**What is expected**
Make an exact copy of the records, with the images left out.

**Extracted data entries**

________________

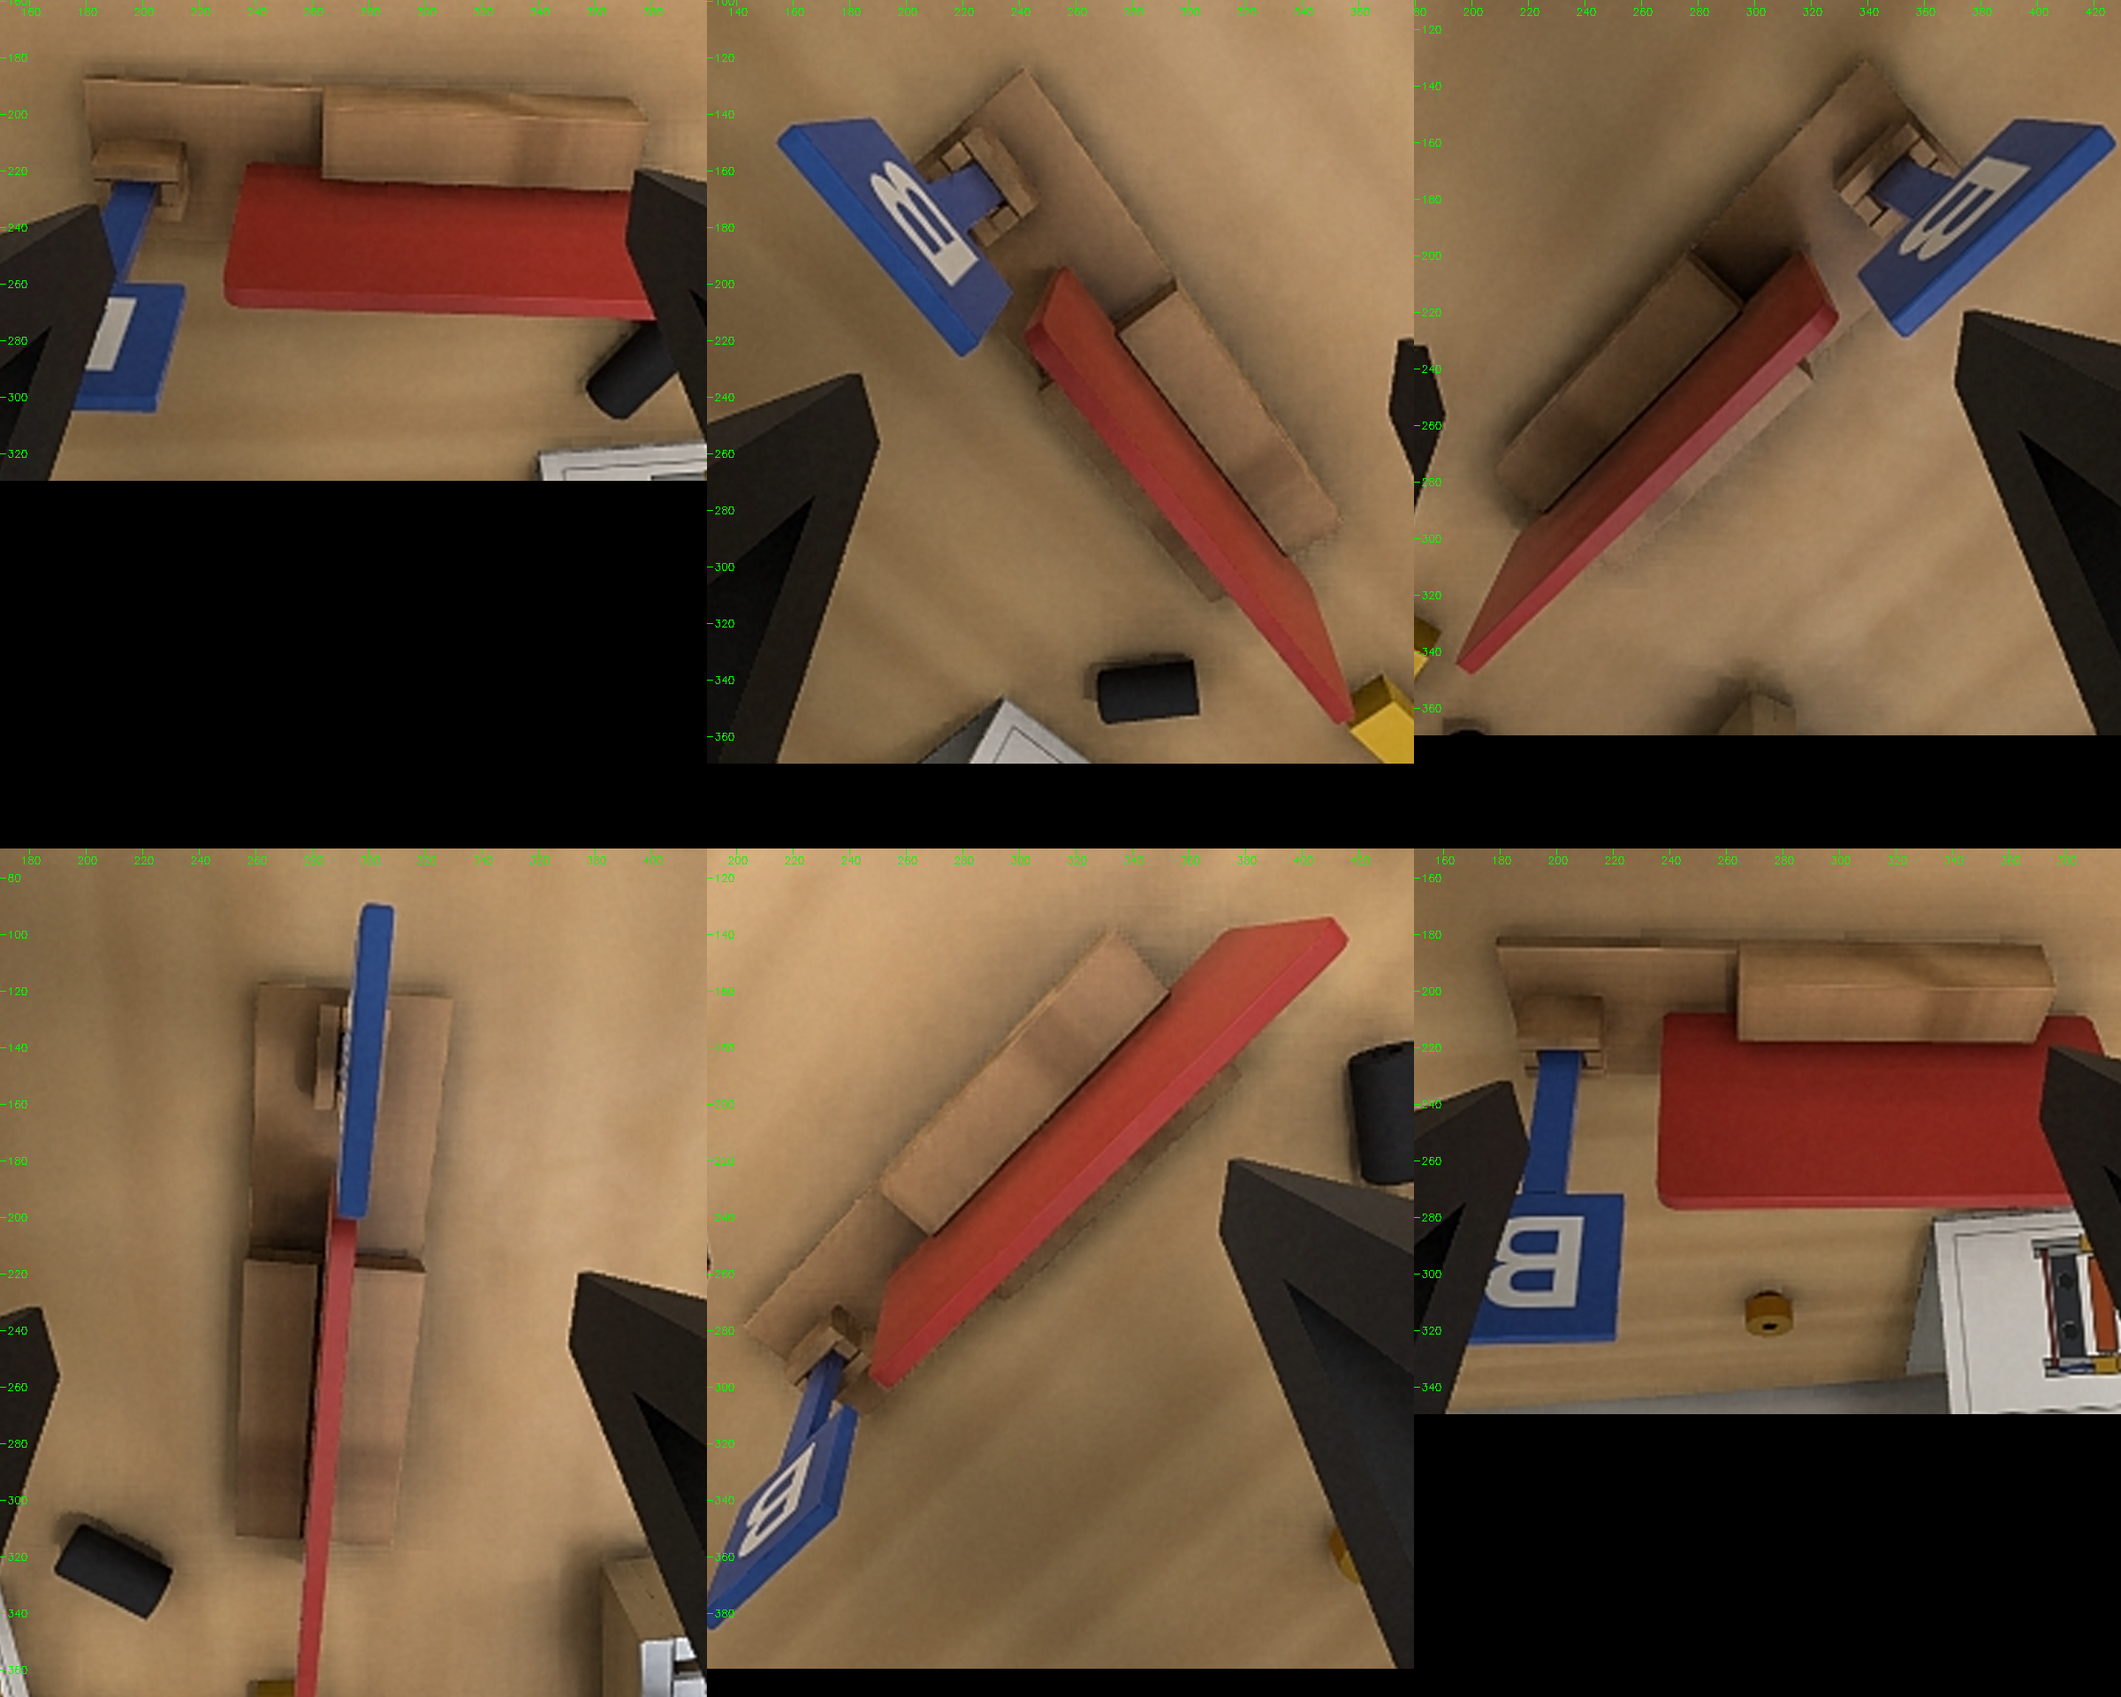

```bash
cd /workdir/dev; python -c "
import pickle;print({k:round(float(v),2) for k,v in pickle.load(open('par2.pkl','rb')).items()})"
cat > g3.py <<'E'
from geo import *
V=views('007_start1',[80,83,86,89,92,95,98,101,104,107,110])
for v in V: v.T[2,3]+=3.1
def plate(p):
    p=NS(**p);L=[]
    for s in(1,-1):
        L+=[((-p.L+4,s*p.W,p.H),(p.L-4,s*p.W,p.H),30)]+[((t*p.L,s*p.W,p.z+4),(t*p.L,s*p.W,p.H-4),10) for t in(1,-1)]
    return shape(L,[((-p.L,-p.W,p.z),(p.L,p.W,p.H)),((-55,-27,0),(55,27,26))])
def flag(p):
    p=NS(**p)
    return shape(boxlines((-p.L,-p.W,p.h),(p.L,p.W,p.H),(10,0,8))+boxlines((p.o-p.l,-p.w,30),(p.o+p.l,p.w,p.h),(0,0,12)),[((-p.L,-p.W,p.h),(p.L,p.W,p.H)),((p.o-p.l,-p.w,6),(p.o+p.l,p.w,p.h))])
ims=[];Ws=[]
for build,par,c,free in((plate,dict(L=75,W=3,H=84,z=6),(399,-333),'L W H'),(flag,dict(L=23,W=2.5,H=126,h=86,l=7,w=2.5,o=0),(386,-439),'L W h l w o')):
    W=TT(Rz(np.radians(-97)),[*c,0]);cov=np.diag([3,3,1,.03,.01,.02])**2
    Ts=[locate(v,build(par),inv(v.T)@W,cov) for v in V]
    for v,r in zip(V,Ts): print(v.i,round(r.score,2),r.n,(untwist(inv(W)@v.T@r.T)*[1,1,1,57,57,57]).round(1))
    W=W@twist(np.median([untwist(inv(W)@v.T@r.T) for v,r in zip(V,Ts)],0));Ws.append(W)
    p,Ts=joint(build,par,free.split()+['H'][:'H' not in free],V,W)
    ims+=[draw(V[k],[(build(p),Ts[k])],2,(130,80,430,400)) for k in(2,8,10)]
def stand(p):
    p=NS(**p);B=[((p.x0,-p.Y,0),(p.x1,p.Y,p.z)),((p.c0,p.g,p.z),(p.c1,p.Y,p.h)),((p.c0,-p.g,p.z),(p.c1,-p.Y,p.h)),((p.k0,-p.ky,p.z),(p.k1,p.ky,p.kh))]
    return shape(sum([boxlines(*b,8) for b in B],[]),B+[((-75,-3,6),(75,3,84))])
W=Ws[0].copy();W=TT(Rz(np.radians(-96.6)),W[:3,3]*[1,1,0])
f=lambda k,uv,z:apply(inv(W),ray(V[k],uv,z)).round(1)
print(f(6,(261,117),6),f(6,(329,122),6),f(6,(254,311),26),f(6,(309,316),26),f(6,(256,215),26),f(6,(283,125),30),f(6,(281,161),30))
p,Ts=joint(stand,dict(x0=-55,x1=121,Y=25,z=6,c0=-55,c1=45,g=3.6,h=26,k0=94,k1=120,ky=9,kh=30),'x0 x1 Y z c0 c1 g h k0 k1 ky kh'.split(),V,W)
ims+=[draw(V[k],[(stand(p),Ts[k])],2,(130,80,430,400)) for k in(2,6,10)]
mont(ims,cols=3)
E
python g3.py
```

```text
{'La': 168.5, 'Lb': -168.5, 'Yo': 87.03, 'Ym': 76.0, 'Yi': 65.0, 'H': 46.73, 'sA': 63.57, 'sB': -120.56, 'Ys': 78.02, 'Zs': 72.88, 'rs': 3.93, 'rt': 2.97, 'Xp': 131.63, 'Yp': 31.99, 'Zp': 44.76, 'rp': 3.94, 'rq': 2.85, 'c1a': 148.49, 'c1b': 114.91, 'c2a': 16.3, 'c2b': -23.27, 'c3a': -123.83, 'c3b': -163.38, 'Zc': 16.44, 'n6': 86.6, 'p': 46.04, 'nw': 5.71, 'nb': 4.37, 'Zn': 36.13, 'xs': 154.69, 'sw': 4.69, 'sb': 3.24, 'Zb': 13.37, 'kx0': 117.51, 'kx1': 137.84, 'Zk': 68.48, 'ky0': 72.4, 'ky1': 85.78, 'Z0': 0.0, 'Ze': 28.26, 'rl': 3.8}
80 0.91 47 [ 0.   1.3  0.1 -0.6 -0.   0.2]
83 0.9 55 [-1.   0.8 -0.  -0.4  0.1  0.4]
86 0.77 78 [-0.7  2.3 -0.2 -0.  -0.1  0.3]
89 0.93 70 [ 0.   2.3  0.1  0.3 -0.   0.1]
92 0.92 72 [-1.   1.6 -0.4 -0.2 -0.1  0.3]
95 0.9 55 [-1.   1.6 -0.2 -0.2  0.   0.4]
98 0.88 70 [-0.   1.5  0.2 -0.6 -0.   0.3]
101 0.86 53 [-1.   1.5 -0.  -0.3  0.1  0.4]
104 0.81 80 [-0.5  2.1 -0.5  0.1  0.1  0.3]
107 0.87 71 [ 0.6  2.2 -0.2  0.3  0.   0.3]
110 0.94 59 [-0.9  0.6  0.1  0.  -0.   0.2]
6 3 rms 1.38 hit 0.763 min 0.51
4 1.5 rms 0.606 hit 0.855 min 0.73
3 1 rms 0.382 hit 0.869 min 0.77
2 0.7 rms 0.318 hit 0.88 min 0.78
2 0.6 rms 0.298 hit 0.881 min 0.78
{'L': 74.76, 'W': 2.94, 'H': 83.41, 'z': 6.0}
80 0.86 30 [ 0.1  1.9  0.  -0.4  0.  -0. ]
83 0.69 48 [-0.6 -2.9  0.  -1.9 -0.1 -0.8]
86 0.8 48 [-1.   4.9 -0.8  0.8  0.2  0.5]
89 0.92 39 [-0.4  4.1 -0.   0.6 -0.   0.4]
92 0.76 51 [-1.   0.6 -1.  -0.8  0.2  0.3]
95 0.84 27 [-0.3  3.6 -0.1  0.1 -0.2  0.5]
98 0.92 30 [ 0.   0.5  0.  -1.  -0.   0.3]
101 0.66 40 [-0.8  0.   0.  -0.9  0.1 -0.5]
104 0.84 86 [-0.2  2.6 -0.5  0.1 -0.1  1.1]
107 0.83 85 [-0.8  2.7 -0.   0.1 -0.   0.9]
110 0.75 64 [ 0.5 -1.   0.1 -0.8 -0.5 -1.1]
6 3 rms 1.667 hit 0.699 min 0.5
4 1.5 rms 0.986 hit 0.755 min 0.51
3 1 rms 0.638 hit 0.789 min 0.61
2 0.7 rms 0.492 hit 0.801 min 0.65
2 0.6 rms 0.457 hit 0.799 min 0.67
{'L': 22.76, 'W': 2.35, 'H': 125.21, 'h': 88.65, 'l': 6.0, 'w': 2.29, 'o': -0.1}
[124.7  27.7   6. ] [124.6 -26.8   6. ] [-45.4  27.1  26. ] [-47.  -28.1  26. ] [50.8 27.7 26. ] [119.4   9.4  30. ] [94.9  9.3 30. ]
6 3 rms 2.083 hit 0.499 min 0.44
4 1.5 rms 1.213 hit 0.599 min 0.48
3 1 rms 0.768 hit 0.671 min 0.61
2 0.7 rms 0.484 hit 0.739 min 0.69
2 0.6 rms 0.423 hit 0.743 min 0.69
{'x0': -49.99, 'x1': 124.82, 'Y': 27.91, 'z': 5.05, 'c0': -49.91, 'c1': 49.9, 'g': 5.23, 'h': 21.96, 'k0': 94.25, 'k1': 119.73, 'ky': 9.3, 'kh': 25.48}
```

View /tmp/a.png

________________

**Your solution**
```bash
cd /workdir/dev; python -c "
import pickle;print({k:round(float(v),2) for k,v in pickle.load(open('par2.pkl','rb')).items()})"
cat > g3.py <<'E'
from geo import *
V=views('007_start1',[80,83,86,89,92,95,98,101,104,107,110])
for v in V: v.T[2,3]+=3.1
def plate(p):
    p=NS(**p);L=[]
    for s in(1,-1):
        L+=[((-p.L+4,s*p.W,p.H),(p.L-4,s*p.W,p.H),30)]+[((t*p.L,s*p.W,p.z+4),(t*p.L,s*p.W,p.H-4),10) for t in(1,-1)]
    return shape(L,[((-p.L,-p.W,p.z),(p.L,p.W,p.H)),((-55,-27,0),(55,27,26))])
def flag(p):
    p=NS(**p)
    return shape(boxlines((-p.L,-p.W,p.h),(p.L,p.W,p.H),(10,0,8))+boxlines((p.o-p.l,-p.w,30),(p.o+p.l,p.w,p.h),(0,0,12)),[((-p.L,-p.W,p.h),(p.L,p.W,p.H)),((p.o-p.l,-p.w,6),(p.o+p.l,p.w,p.h))])
ims=[];Ws=[]
for build,par,c,free in((plate,dict(L=75,W=3,H=84,z=6),(399,-333),'L W H'),(flag,dict(L=23,W=2.5,H=126,h=86,l=7,w=2.5,o=0),(386,-439),'L W h l w o')):
    W=TT(Rz(np.radians(-97)),[*c,0]);cov=np.diag([3,3,1,.03,.01,.02])**2
    Ts=[locate(v,build(par),inv(v.T)@W,cov) for v in V]
    for v,r in zip(V,Ts): print(v.i,round(r.score,2),r.n,(untwist(inv(W)@v.T@r.T)*[1,1,1,57,57,57]).round(1))
    W=W@twist(np.median([untwist(inv(W)@v.T@r.T) for v,r in zip(V,Ts)],0));Ws.append(W)
    p,Ts=joint(build,par,free.split()+['H'][:'H' not in free],V,W)
    ims+=[draw(V[k],[(build(p),Ts[k])],2,(130,80,430,400)) for k in(2,8,10)]
def stand(p):
    p=NS(**p);B=[((p.x0,-p.Y,0),(p.x1,p.Y,p.z)),((p.c0,p.g,p.z),(p.c1,p.Y,p.h)),((p.c0,-p.g,p.z),(p.c1,-p.Y,p.h)),((p.k0,-p.ky,p.z),(p.k1,p.ky,p.kh))]
    return shape(sum([boxlines(*b,8) for b in B],[]),B+[((-75,-3,6),(75,3,84))])
W=Ws[0].copy();W=TT(Rz(np.radians(-96.6)),W[:3,3]*[1,1,0])
f=lambda k,uv,z:apply(inv(W),ray(V[k],uv,z)).round(1)
print(f(6,(261,117),6),f(6,(329,122),6),f(6,(254,311),26),f(6,(309,316),26),f(6,(256,215),26),f(6,(283,125),30),f(6,(281,161),30))
p,Ts=joint(stand,dict(x0=-55,x1=121,Y=25,z=6,c0=-55,c1=45,g=3.6,h=26,k0=94,k1=120,ky=9,kh=30),'x0 x1 Y z c0 c1 g h k0 k1 ky kh'.split(),V,W)
ims+=[draw(V[k],[(stand(p),Ts[k])],2,(130,80,430,400)) for k in(2,6,10)]
mont(ims,cols=3)
E
python g3.py
```

```text
{'La': 168.5, 'Lb': -168.5, 'Yo': 87.03, 'Ym': 76.0, 'Yi': 65.0, 'H': 46.73, 'sA': 63.57, 'sB': -120.56, 'Ys': 78.02, 'Zs': 72.88, 'rs': 3.93, 'rt': 2.97, 'Xp': 131.63, 'Yp': 31.99, 'Zp': 44.76, 'rp': 3.94, 'rq': 2.85, 'c1a': 148.49, 'c1b': 114.91, 'c2a': 16.3, 'c2b': -23.27, 'c3a': -123.83, 'c3b': -163.38, 'Zc': 16.44, 'n6': 86.6, 'p': 46.04, 'nw': 5.71, 'nb': 4.37, 'Zn': 36.13, 'xs': 154.69, 'sw': 4.69, 'sb': 3.24, 'Zb': 13.37, 'kx0': 117.51, 'kx1': 137.84, 'Zk': 68.48, 'ky0': 72.4, 'ky1': 85.78, 'Z0': 0.0, 'Ze': 28.26, 'rl': 3.8}
80 0.91 47 [ 0.   1.3  0.1 -0.6 -0.   0.2]
83 0.9 55 [-1.   0.8 -0.  -0.4  0.1  0.4]
86 0.77 78 [-0.7  2.3 -0.2 -0.  -0.1  0.3]
89 0.93 70 [ 0.   2.3  0.1  0.3 -0.   0.1]
92 0.92 72 [-1.   1.6 -0.4 -0.2 -0.1  0.3]
95 0.9 55 [-1.   1.6 -0.2 -0.2  0.   0.4]
98 0.88 70 [-0.   1.5  0.2 -0.6 -0.   0.3]
101 0.86 53 [-1.   1.5 -0.  -0.3  0.1  0.4]
104 0.81 80 [-0.5  2.1 -0.5  0.1  0.1  0.3]
107 0.87 71 [ 0.6  2.2 -0.2  0.3  0.   0.3]
110 0.94 59 [-0.9  0.6  0.1  0.  -0.   0.2]
6 3 rms 1.38 hit 0.763 min 0.51
4 1.5 rms 0.606 hit 0.855 min 0.73
3 1 rms 0.382 hit 0.869 min 0.77
2 0.7 rms 0.318 hit 0.88 min 0.78
2 0.6 rms 0.298 hit 0.881 min 0.78
{'L': 74.76, 'W': 2.94, 'H': 83.41, 'z': 6.0}
80 0.86 30 [ 0.1  1.9  0.  -0.4  0.  -0. ]
83 0.69 48 [-0.6 -2.9  0.  -1.9 -0.1 -0.8]
86 0.8 48 [-1.   4.9 -0.8  0.8  0.2  0.5]
89 0.92 39 [-0.4  4.1 -0.   0.6 -0.   0.4]
92 0.76 51 [-1.   0.6 -1.  -0.8  0.2  0.3]
95 0.84 27 [-0.3  3.6 -0.1  0.1 -0.2  0.5]
98 0.92 30 [ 0.   0.5  0.  -1.  -0.   0.3]
101 0.66 40 [-0.8  0.   0.  -0.9  0.1 -0.5]
104 0.84 86 [-0.2  2.6 -0.5  0.1 -0.1  1.1]
107 0.83 85 [-0.8  2.7 -0.   0.1 -0.   0.9]
110 0.75 64 [ 0.5 -1.   0.1 -0.8 -0.5 -1.1]
6 3 rms 1.667 hit 0.699 min 0.5
4 1.5 rms 0.986 hit 0.755 min 0.51
3 1 rms 0.638 hit 0.789 min 0.61
2 0.7 rms 0.492 hit 0.801 min 0.65
2 0.6 rms 0.457 hit 0.799 min 0.67
{'L': 22.76, 'W': 2.35, 'H': 125.21, 'h': 88.65, 'l': 6.0, 'w': 2.29, 'o': -0.1}
[124.7  27.7   6. ] [124.6 -26.8   6. ] [-45.4  27.1  26. ] [-47.  -28.1  26. ] [50.8 27.7 26. ] [119.4   9.4  30. ] [94.9  9.3 30. ]
6 3 rms 2.083 hit 0.499 min 0.44
4 1.5 rms 1.213 hit 0.599 min 0.48
3 1 rms 0.768 hit 0.671 min 0.61
2 0.7 rms 0.484 hit 0.739 min 0.69
2 0.6 rms 0.423 hit 0.743 min 0.69
{'x0': -49.99, 'x1': 124.82, 'Y': 27.91, 'z': 5.05, 'c0': -49.91, 'c1': 49.9, 'g': 5.23, 'h': 21.96, 'k0': 94.25, 'k1': 119.73, 'ky': 9.3, 'kh': 25.48}
```

View /tmp/a.png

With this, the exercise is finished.